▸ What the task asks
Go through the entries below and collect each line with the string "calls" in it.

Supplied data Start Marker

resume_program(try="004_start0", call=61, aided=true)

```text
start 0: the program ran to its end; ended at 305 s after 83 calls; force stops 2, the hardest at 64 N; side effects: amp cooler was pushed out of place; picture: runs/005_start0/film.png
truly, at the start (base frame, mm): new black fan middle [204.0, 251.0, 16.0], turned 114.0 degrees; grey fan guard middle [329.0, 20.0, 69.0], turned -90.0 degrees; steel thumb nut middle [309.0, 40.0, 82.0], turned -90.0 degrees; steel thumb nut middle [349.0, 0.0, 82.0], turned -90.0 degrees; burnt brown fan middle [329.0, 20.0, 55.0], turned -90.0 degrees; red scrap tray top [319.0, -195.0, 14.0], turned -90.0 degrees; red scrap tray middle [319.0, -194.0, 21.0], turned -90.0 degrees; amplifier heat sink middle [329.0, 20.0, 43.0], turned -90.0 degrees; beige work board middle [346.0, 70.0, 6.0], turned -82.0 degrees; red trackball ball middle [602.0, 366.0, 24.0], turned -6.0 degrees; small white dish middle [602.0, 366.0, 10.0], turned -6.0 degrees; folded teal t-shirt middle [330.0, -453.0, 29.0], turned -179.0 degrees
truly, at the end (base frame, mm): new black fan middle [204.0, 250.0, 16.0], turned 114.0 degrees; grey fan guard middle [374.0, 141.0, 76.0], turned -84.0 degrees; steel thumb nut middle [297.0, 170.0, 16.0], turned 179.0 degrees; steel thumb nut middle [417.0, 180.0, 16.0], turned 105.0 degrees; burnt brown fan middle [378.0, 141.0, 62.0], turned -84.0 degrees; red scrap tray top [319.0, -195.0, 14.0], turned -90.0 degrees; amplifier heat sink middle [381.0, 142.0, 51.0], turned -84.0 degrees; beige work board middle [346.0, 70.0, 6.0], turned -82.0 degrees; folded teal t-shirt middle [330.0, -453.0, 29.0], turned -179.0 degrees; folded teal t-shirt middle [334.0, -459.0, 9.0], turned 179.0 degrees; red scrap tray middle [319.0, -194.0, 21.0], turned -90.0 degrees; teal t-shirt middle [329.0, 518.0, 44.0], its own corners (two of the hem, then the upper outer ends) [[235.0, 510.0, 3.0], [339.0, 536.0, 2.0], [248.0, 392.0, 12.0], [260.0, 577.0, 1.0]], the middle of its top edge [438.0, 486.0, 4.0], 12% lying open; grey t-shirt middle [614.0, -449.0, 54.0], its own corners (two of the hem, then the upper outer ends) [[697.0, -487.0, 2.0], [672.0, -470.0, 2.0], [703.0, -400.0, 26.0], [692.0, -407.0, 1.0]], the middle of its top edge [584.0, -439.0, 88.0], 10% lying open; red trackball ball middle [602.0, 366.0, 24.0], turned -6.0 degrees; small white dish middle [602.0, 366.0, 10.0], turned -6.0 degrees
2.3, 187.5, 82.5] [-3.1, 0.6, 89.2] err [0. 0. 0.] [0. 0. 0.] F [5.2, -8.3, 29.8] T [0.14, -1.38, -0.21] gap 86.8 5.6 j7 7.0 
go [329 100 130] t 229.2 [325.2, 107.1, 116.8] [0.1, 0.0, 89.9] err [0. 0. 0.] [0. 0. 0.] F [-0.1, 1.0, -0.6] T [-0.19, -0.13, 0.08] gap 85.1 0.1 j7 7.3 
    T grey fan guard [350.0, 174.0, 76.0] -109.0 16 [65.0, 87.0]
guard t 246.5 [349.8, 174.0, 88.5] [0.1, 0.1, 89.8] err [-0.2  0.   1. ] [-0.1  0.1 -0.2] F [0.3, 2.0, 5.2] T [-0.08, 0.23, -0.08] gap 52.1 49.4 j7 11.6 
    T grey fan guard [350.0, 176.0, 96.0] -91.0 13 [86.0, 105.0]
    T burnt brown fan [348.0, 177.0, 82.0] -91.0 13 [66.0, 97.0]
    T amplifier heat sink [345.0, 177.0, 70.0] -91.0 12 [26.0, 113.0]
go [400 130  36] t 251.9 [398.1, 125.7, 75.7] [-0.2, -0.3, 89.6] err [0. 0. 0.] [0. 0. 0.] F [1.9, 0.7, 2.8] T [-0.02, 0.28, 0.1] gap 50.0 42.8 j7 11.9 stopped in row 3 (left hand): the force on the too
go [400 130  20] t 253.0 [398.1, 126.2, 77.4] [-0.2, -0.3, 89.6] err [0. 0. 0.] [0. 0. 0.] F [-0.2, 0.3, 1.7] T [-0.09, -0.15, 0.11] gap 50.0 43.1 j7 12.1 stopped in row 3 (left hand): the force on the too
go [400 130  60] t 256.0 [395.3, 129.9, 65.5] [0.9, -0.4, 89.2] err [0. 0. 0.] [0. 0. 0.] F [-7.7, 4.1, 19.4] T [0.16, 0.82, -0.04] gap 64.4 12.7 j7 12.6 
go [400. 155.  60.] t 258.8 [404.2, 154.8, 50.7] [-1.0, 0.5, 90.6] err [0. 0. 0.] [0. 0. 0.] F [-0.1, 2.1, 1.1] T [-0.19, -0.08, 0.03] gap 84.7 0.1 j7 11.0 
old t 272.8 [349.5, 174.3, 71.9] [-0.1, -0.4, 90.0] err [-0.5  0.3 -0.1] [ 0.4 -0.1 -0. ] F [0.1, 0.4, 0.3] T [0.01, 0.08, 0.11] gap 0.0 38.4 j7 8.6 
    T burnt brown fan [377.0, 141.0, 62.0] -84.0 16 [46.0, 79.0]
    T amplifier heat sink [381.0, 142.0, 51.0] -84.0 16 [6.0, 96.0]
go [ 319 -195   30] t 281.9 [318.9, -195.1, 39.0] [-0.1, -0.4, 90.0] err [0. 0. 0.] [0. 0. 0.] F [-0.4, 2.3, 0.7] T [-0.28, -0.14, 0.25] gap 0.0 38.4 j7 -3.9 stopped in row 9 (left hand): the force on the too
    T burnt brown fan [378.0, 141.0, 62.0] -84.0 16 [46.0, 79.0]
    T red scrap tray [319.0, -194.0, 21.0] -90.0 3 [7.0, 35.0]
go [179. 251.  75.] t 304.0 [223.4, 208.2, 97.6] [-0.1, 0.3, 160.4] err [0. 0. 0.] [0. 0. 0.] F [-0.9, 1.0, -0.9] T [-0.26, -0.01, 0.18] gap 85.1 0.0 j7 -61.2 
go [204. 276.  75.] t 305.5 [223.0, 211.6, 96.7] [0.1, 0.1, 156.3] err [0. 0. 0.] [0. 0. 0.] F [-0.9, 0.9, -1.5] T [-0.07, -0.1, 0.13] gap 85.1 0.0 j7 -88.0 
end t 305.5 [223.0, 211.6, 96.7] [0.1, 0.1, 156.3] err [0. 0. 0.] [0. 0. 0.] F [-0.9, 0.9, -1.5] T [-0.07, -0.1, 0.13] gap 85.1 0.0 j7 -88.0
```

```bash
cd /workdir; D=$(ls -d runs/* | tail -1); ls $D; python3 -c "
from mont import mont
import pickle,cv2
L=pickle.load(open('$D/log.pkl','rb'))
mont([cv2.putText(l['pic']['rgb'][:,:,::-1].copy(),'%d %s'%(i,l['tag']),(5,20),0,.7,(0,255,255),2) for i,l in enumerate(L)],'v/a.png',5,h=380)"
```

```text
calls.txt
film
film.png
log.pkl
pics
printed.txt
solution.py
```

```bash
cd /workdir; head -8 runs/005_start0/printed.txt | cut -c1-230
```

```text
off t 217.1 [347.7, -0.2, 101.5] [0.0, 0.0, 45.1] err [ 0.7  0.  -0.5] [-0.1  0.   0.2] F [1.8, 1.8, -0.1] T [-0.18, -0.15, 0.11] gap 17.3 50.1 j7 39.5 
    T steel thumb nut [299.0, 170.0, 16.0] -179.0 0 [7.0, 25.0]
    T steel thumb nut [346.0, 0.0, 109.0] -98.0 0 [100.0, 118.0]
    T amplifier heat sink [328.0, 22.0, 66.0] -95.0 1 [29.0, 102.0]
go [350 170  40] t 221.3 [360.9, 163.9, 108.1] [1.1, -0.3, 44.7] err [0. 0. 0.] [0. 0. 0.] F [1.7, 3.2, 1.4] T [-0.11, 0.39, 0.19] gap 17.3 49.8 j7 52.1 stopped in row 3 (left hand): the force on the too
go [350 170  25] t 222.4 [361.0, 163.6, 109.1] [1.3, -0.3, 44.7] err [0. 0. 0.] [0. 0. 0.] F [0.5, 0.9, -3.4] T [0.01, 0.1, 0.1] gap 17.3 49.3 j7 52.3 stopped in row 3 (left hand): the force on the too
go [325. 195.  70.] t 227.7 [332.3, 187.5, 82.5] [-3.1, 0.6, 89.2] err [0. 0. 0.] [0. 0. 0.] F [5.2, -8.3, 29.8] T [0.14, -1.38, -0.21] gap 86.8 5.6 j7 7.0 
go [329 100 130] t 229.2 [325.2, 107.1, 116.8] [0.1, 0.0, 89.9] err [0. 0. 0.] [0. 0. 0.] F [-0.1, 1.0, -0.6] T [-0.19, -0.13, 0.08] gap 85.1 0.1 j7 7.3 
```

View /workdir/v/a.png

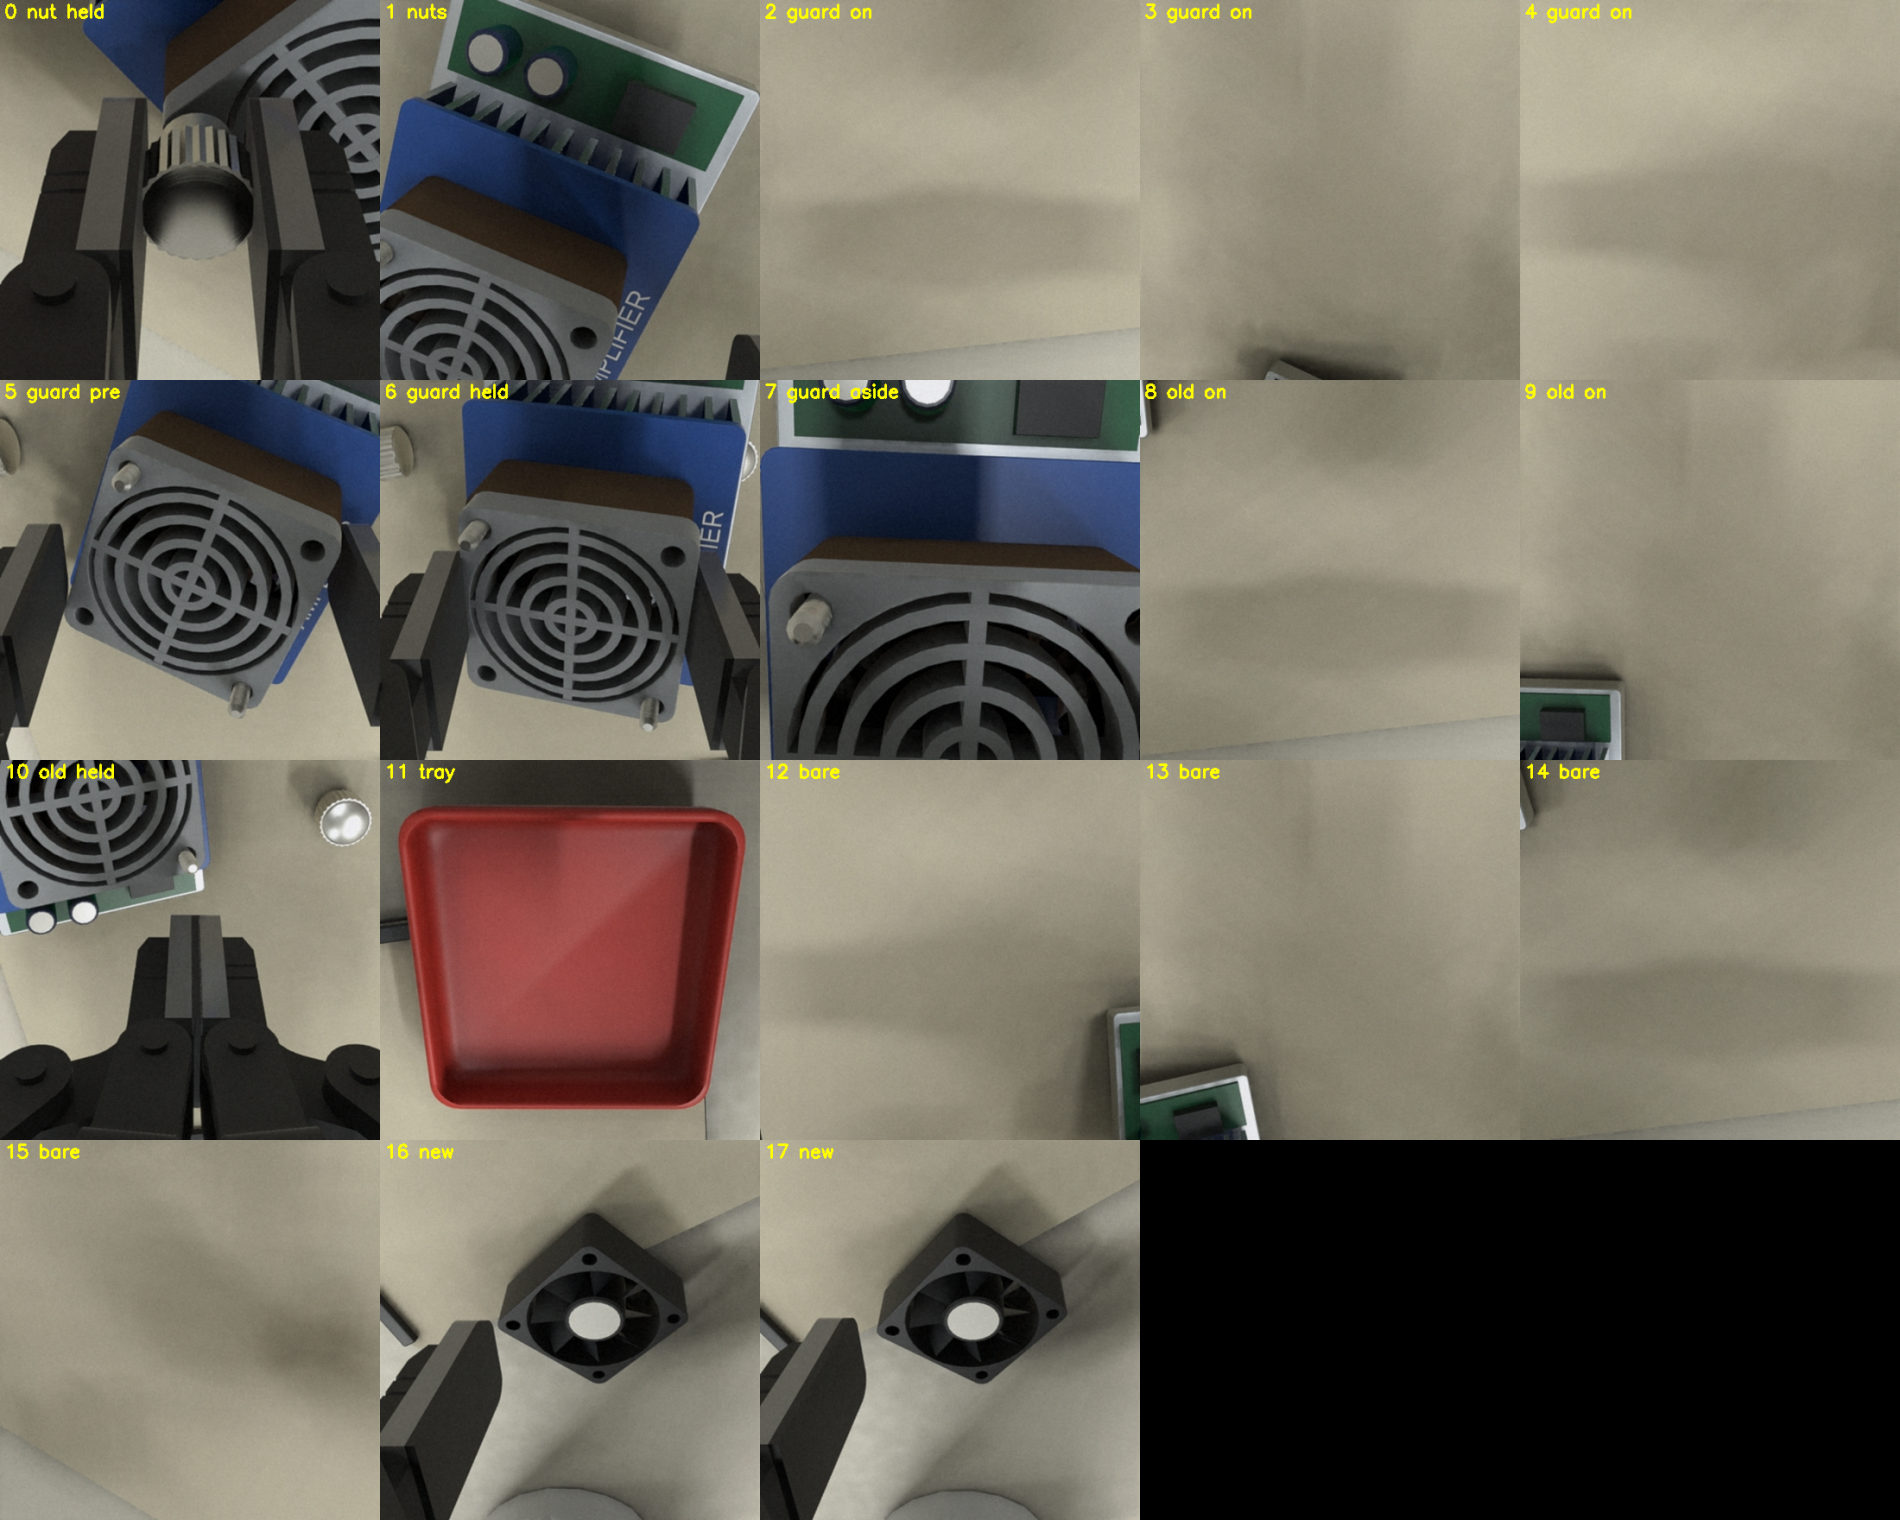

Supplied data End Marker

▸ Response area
start 0: the program ran to its end; ended at 305 s after 83 calls; force stops 2, the hardest at 64 N; side effects: amp cooler was pushed out of place; picture: runs/005_start0/film.png
calls.txt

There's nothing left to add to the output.